今回は、事業再生の難しさについてお伝えします。
ひとくくりに事業再生と言いましても、2つのフェーズに分けることができます。1つ目は赤字から黒字にするフェーズ。2つ目は新たな成長をはかるフェーズ。一般的には赤字から黒字化するフェーズを事業再生ということが多いですが、私は、新たな成長をはかるところまでを目指しています。
-
赤字を黒字にする段階
赤字から黒字にするフェーズは、これまで経験してきており、ある程度の手法は確立できております。赤字の中小企業の場合、管理不全、少ない活動量、業務のタコツボ化になっていることが共通しています。そのため、経営改善は業務改善で現場の負荷を減らしながら各活動量を増やしていき、それらを管理していくという流れで進めていきます。一部、例外はありますが、このような流れで、多くの場合は黒字化することができます。
さらに、このフェーズでは、経営者自身も危機感が高まっていますので、経営改善のスピードも上がります。そのため、短期的に成果が出るのです。当然ですが、実行のスピードが遅い、もしくは、そもそも実行をしない企業では黒字化しません。そこをクライアント様と共有できないと再生は難しいです。
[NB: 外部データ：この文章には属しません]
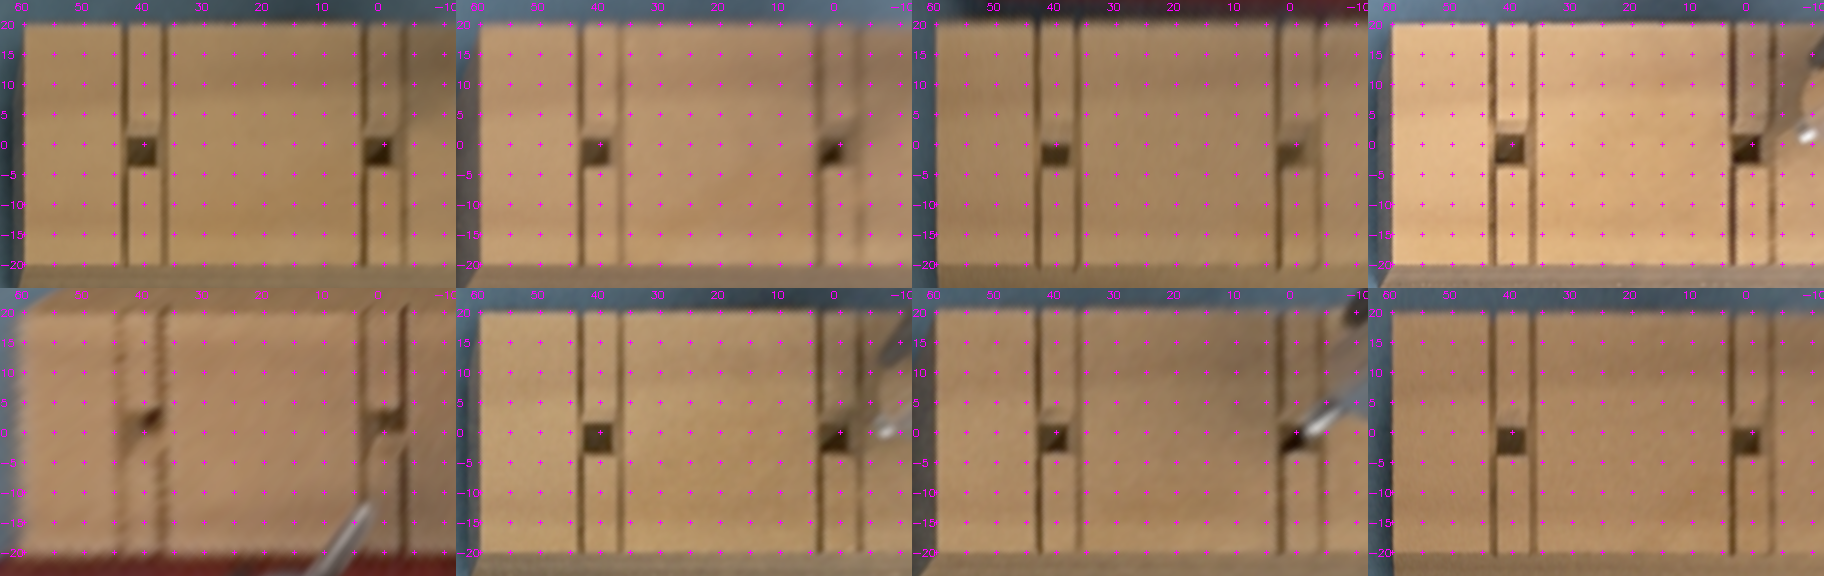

この段階での留意点は、黒字化した次の年です。黒字化すると、経営者と従業員にそれぞれ異なる変化が起こります。経営者は、やる気満々になるか気が緩み、従業員は、改善に疲れてきます。
経営者がやる気満々になると、疲れている従業員との距離が遠くなります。その結果、退職が増え、つまずく結果になります。ですので、私は黒字化した次の年は、個人面談など従業員に寄り添うような施策を行い、離職をできるだけ少なくするような手を打っています。
従業員が疲れてくると、以前の仕事のやり方に戻ろうとする慣性が働きます。そのタイミングで経営者の気が緩むと、赤字のときの仕事のやり方に戻ってしまいます。
新たな成長の段階
新たな成長基調とは、既存の仕事のやり方の延長線上でない、新しい仕事のやり方をすることです。明確に定義をすることはできませんが、新しい事業を始めるといった大きなことから、新しい業界の顧客開拓、業務プロセスを一新するなどです。
新しい仕事のやり方に変えるには、「考える」→「実行する」→「検証する」というサイクルを回す必要があります。しかも、新しい取り組みですから成果につながりにくく、失敗の確率も高いです。成果につながらなくても、失敗しても、実行した結果をきちんと検証し、次の策を考え実行していかなければいけません。しかし、社員の心は折れがちになるので、次の一歩が難しく、いつの間にか活動はされなくなってしまいます。
これを外部から支援するのは非常に難しいことです。その理由は訪問件数の少なさに起因します。月1~2回の訪問では「考える」→「実行する」→「検証する」というプロセスを1、2回しか回すことができないからです。もっとこのサイクルを数多く回さないと、成果にたどり着くことはできません。
実はこれが、今、私の課題です。Webやクラウドサービスを使いながら、新たな成長にまでつなげるコンサルティングサービスを提供できるよう、研究中のテーマです。進展がありましたら、ご紹介します。